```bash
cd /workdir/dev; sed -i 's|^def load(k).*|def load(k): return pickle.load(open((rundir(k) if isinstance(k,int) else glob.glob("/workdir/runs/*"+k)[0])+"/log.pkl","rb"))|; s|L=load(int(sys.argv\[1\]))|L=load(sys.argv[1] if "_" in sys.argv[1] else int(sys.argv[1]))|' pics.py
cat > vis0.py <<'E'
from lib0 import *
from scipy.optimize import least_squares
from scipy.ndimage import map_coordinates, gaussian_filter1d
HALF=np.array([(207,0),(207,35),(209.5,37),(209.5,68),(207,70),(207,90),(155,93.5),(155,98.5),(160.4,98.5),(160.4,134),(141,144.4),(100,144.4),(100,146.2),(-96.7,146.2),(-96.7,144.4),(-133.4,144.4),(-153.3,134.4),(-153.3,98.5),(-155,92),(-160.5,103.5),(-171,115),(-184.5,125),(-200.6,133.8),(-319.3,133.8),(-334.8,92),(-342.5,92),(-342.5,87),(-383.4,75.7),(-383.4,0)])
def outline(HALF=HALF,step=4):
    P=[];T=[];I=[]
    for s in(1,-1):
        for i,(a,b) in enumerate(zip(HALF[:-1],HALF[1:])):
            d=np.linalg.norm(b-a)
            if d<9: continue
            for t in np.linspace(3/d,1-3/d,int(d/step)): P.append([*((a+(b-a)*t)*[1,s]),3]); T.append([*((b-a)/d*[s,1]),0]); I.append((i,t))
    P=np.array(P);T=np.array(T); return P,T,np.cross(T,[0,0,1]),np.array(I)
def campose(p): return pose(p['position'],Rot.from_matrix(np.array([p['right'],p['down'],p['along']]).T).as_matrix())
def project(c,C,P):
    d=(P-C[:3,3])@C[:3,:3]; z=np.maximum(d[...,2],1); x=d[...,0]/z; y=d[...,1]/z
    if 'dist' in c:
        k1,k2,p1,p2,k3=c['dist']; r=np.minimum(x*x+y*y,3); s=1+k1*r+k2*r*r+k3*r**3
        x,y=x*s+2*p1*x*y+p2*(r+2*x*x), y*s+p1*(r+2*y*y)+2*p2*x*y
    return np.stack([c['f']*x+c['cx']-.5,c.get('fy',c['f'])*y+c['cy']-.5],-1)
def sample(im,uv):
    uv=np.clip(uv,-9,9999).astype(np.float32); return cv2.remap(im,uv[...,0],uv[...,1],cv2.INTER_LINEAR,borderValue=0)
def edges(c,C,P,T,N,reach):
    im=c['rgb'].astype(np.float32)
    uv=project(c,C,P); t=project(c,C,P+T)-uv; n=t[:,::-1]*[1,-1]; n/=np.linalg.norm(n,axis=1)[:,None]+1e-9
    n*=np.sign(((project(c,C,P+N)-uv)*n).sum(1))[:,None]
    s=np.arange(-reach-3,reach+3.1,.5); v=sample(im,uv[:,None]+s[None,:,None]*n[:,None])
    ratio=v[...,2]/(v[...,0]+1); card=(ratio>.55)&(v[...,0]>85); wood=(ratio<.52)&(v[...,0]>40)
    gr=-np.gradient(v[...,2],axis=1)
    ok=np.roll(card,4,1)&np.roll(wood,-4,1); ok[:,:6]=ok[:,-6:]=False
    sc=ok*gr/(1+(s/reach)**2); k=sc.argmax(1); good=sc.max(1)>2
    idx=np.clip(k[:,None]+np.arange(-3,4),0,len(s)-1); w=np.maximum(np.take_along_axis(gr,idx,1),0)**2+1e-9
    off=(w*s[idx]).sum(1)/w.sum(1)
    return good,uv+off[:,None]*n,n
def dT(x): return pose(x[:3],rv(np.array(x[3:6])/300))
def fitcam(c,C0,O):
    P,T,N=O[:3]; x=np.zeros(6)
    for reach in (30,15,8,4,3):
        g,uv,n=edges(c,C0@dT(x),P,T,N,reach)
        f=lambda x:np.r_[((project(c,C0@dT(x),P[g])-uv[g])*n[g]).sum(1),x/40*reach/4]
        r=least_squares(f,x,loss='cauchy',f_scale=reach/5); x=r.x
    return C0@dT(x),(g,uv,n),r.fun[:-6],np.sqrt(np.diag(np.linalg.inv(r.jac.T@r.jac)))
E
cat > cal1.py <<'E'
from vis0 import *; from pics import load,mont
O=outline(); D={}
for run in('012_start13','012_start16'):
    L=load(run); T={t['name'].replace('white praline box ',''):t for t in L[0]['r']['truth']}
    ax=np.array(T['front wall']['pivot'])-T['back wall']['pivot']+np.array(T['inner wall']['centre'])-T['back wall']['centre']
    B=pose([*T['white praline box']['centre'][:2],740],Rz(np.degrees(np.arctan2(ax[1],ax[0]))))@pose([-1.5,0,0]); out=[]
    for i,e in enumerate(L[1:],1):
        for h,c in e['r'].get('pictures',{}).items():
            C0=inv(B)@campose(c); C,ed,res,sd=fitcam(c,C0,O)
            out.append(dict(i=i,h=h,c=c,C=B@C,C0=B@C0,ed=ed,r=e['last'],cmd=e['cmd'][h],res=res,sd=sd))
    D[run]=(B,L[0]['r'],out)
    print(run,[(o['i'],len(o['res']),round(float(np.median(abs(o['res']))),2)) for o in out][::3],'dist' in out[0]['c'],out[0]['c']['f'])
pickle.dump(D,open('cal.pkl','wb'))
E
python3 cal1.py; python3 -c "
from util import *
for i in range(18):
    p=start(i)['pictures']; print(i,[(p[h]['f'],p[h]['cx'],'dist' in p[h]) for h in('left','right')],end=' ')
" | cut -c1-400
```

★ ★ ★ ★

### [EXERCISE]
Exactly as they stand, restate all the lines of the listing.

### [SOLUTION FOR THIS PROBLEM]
```bash
cd /workdir/dev; sed -i 's|^def load(k).*|def load(k): return pickle.load(open((rundir(k) if isinstance(k,int) else glob.glob("/workdir/runs/*"+k)[0])+"/log.pkl","rb"))|; s|L=load(int(sys.argv\[1\]))|L=load(sys.argv[1] if "_" in sys.argv[1] else int(sys.argv[1]))|' pics.py
cat > vis0.py <<'E'
from lib0 import *
from scipy.optimize import least_squares
from scipy.ndimage import map_coordinates, gaussian_filter1d
HALF=np.array([(207,0),(207,35),(209.5,37),(209.5,68),(207,70),(207,90),(155,93.5),(155,98.5),(160.4,98.5),(160.4,134),(141,144.4),(100,144.4),(100,146.2),(-96.7,146.2),(-96.7,144.4),(-133.4,144.4),(-153.3,134.4),(-153.3,98.5),(-155,92),(-160.5,103.5),(-171,115),(-184.5,125),(-200.6,133.8),(-319.3,133.8),(-334.8,92),(-342.5,92),(-342.5,87),(-383.4,75.7),(-383.4,0)])
def outline(HALF=HALF,step=4):
    P=[];T=[];I=[]
    for s in(1,-1):
        for i,(a,b) in enumerate(zip(HALF[:-1],HALF[1:])):
            d=np.linalg.norm(b-a)
            if d<9: continue
            for t in np.linspace(3/d,1-3/d,int(d/step)): P.append([*((a+(b-a)*t)*[1,s]),3]); T.append([*((b-a)/d*[s,1]),0]); I.append((i,t))
    P=np.array(P);T=np.array(T); return P,T,np.cross(T,[0,0,1]),np.array(I)
def campose(p): return pose(p['position'],Rot.from_matrix(np.array([p['right'],p['down'],p['along']]).T).as_matrix())
def project(c,C,P):
    d=(P-C[:3,3])@C[:3,:3]; z=np.maximum(d[...,2],1); x=d[...,0]/z; y=d[...,1]/z
    if 'dist' in c:
        k1,k2,p1,p2,k3=c['dist']; r=np.minimum(x*x+y*y,3); s=1+k1*r+k2*r*r+k3*r**3
        x,y=x*s+2*p1*x*y+p2*(r+2*x*x), y*s+p1*(r+2*y*y)+2*p2*x*y
    return np.stack([c['f']*x+c['cx']-.5,c.get('fy',c['f'])*y+c['cy']-.5],-1)
def sample(im,uv):
    uv=np.clip(uv,-9,9999).astype(np.float32); return cv2.remap(im,uv[...,0],uv[...,1],cv2.INTER_LINEAR,borderValue=0)
def edges(c,C,P,T,N,reach):
    im=c['rgb'].astype(np.float32)
    uv=project(c,C,P); t=project(c,C,P+T)-uv; n=t[:,::-1]*[1,-1]; n/=np.linalg.norm(n,axis=1)[:,None]+1e-9
    n*=np.sign(((project(c,C,P+N)-uv)*n).sum(1))[:,None]
    s=np.arange(-reach-3,reach+3.1,.5); v=sample(im,uv[:,None]+s[None,:,None]*n[:,None])
    ratio=v[...,2]/(v[...,0]+1); card=(ratio>.55)&(v[...,0]>85); wood=(ratio<.52)&(v[...,0]>40)
    gr=-np.gradient(v[...,2],axis=1)
    ok=np.roll(card,4,1)&np.roll(wood,-4,1); ok[:,:6]=ok[:,-6:]=False
    sc=ok*gr/(1+(s/reach)**2); k=sc.argmax(1); good=sc.max(1)>2
    idx=np.clip(k[:,None]+np.arange(-3,4),0,len(s)-1); w=np.maximum(np.take_along_axis(gr,idx,1),0)**2+1e-9
    off=(w*s[idx]).sum(1)/w.sum(1)
    return good,uv+off[:,None]*n,n
def dT(x): return pose(x[:3],rv(np.array(x[3:6])/300))
def fitcam(c,C0,O):
    P,T,N=O[:3]; x=np.zeros(6)
    for reach in (30,15,8,4,3):
        g,uv,n=edges(c,C0@dT(x),P,T,N,reach)
        f=lambda x:np.r_[((project(c,C0@dT(x),P[g])-uv[g])*n[g]).sum(1),x/40*reach/4]
        r=least_squares(f,x,loss='cauchy',f_scale=reach/5); x=r.x
    return C0@dT(x),(g,uv,n),r.fun[:-6],np.sqrt(np.diag(np.linalg.inv(r.jac.T@r.jac)))
E
cat > cal1.py <<'E'
from vis0 import *; from pics import load,mont
O=outline(); D={}
for run in('012_start13','012_start16'):
    L=load(run); T={t['name'].replace('white praline box ',''):t for t in L[0]['r']['truth']}
    ax=np.array(T['front wall']['pivot'])-T['back wall']['pivot']+np.array(T['inner wall']['centre'])-T['back wall']['centre']
    B=pose([*T['white praline box']['centre'][:2],740],Rz(np.degrees(np.arctan2(ax[1],ax[0]))))@pose([-1.5,0,0]); out=[]
    for i,e in enumerate(L[1:],1):
        for h,c in e['r'].get('pictures',{}).items():
            C0=inv(B)@campose(c); C,ed,res,sd=fitcam(c,C0,O)
            out.append(dict(i=i,h=h,c=c,C=B@C,C0=B@C0,ed=ed,r=e['last'],cmd=e['cmd'][h],res=res,sd=sd))
    D[run]=(B,L[0]['r'],out)
    print(run,[(o['i'],len(o['res']),round(float(np.median(abs(o['res']))),2)) for o in out][::3],'dist' in out[0]['c'],out[0]['c']['f'])
pickle.dump(D,open('cal.pkl','wb'))
E
python3 cal1.py; python3 -c "
from util import *
for i in range(18):
    p=start(i)['pictures']; print(i,[(p[h]['f'],p[h]['cx'],'dist' in p[h]) for h in('left','right')],end=' ')
" | cut -c1-400
```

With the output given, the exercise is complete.